気を取り直した縁は、測定結果を見ながらやっぱり難しい顔になる。そして、少し不安げな色も窺える。
「宗一君。フェイズ4は見えてるんですよね?」
「ああ。ちょっと遠いけどな」
フェイズ3の時のようにすぐそこにはなく、少しだが距離があった。
でもフェイズ1や2の時よりは確実に近いと感じ取れる。
「どうぞ」
縁が屋内にある武器置き場から小さめの片手剣を取り出し、俺に渡してくる。
訳が分からないままそれを受け取ると、縁は俺を見上げながら言う。
「立ち合いましょう」
そう言った縁は、期待と不安がない交ぜになっているような複雑な表情だった。その意味は俺には読み取れそうにない。
「え? 俺と縁が? この剣で?」
「いえ。剣は宗一君だけです。干渉して使ってください。練習です」
「でも、剣はさすがに危ないだろ」
「大丈夫です。今の宗一君の干渉レベルなら、剣より手刀の切れ味が遥かに上です。当たっても怪我はしません。私の能力を知ってもらおうと思って」
「そ、そうか」
口で説明してくれればと思ったが、百聞は一見にしかずと言った所なんだろう。
「……よし、いくぞ。縁」
剣くらいで、いや、相手を傷つけるのを怖がってるくらいでは、俺の求める強さは手に入らない。

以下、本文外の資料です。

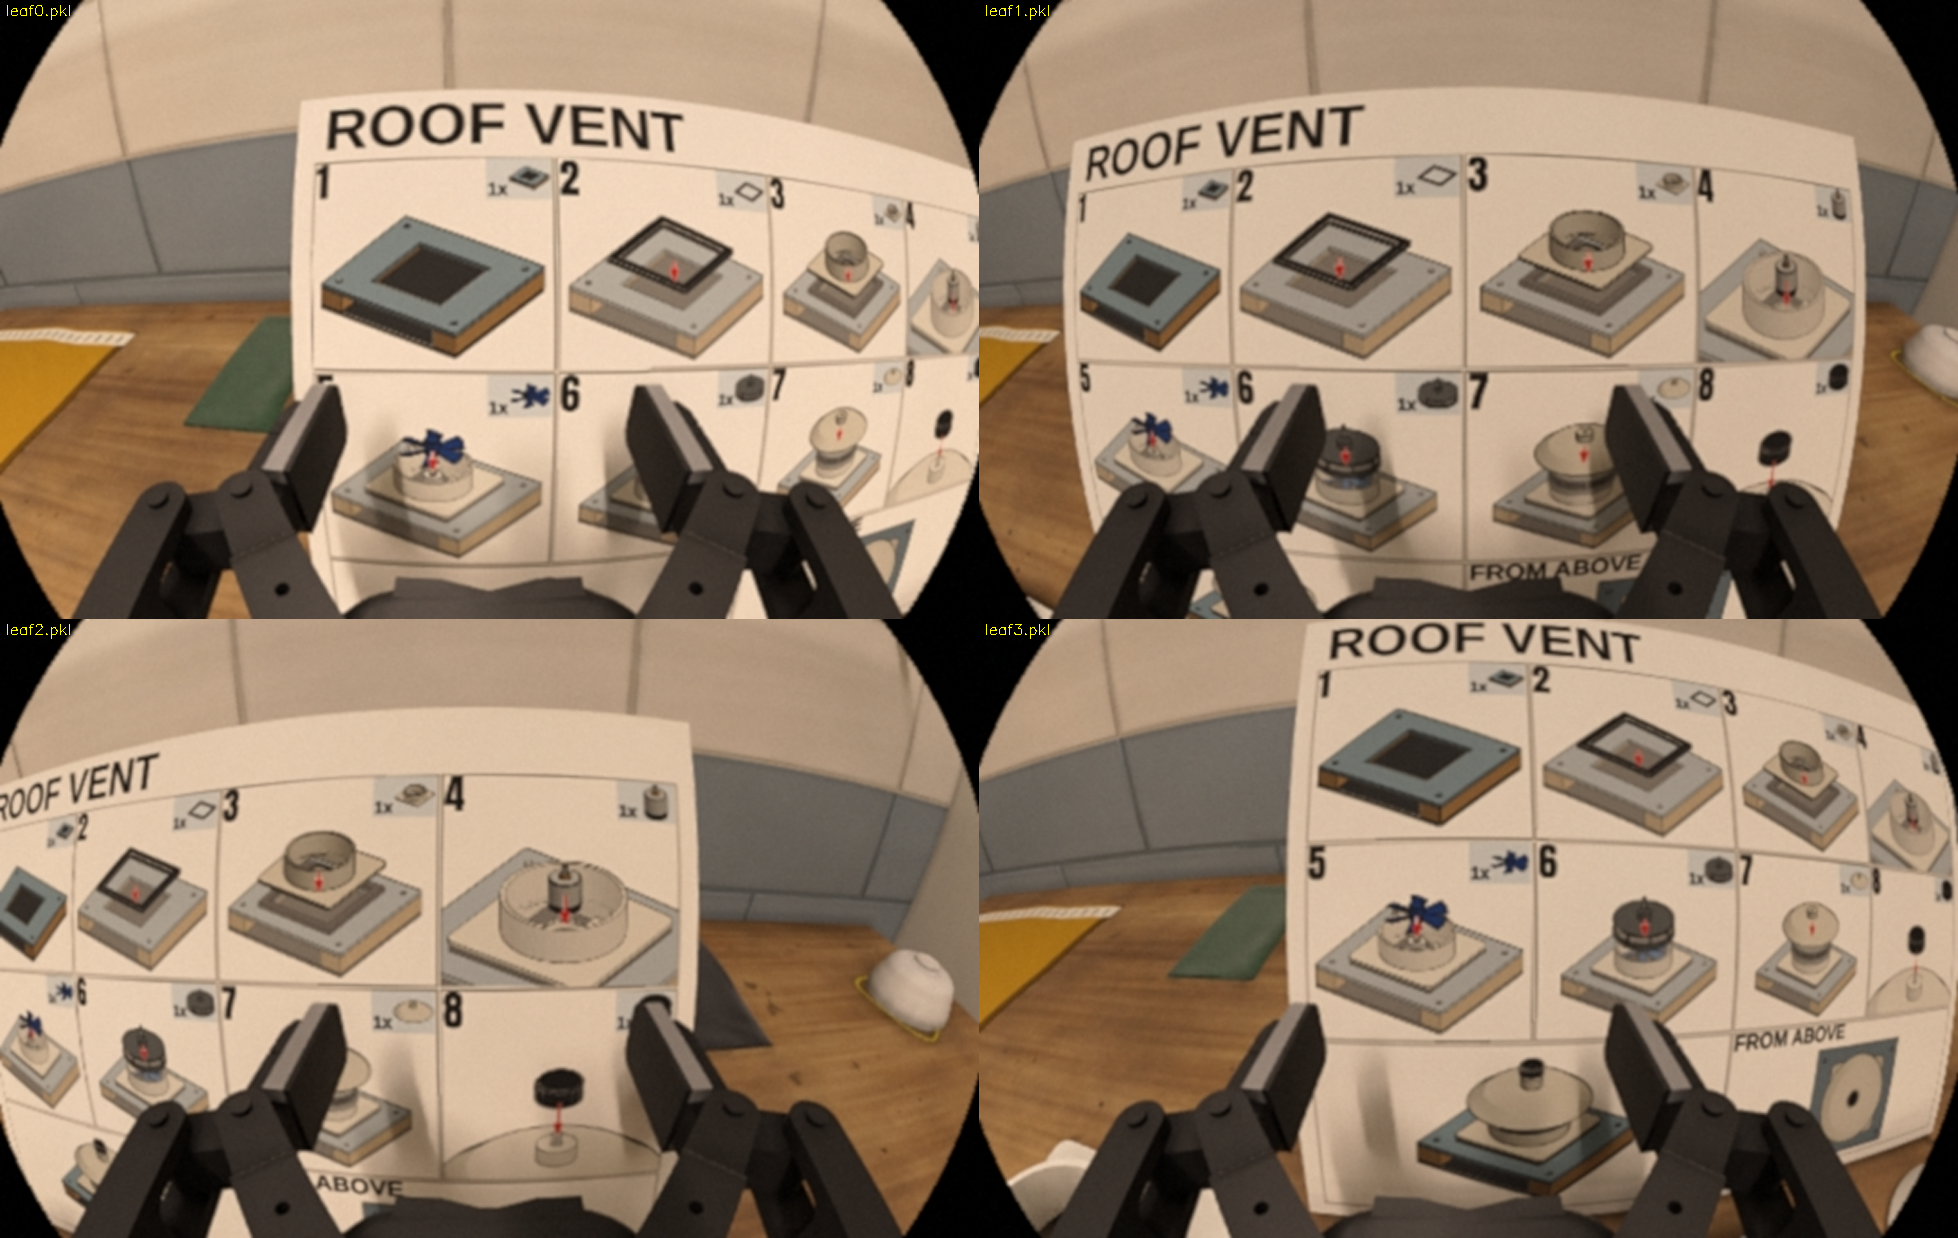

大体、俺と縁の実力差は、剣くらいでは到底埋める事が出来ない。今までの訓練でそれを肌で感じていた。手を抜かれているのが丸分かりだったが、それでも俺は縁に一撃も入れる事ができていない。
「……ふー」
相手を傷つける覚悟を決め、目を閉じる。意識を集中し、剣の構造を把握し、干渉する。
物質を分離しろ――。人間を切断しろ――。
お前の存在は、全てを斬殺する者――。
今の俺に出来る干渉を終え、細身の刃をゆっくりと鞘から解放する。
刀身が擦れ合う音ともに抜刀された刃は、それ自身が狂気とも言える殺意を内包していた。作り出された目的そのままに、斬殺の意志を示している。
目で見なくとも、肌で感じ取れる。
力も速さもいらない。そっと添えるだけで良い。緩慢になぞるだけで良い。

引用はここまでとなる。